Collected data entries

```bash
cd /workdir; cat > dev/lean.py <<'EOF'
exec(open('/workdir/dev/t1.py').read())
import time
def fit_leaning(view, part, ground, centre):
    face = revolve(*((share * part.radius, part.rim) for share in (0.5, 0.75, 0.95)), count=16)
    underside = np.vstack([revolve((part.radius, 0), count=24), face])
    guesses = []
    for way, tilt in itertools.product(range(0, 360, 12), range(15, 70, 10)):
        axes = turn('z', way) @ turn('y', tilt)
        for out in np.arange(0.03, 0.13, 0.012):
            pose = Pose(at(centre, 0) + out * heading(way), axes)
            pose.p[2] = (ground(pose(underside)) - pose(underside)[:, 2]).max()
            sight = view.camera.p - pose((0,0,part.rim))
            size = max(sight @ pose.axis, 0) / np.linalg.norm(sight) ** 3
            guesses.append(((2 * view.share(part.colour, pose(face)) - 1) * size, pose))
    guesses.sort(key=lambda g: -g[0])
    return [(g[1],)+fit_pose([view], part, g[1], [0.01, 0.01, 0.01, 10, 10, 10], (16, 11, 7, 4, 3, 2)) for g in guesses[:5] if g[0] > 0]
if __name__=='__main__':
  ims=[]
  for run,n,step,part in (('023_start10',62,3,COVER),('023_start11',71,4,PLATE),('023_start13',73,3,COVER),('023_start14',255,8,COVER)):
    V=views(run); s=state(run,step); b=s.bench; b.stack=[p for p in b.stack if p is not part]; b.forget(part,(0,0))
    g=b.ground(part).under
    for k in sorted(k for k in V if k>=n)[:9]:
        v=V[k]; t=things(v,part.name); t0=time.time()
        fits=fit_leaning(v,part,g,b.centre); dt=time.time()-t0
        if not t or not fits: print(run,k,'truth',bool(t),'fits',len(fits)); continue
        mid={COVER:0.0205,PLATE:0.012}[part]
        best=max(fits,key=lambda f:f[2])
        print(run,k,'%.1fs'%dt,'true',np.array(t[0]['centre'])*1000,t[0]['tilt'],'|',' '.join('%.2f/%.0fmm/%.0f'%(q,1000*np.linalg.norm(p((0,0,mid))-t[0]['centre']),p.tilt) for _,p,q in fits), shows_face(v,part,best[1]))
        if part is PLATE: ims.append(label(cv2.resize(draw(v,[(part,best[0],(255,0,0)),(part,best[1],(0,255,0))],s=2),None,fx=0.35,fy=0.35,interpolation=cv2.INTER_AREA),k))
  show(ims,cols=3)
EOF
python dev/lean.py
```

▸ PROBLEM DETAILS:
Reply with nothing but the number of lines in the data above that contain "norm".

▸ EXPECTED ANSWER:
2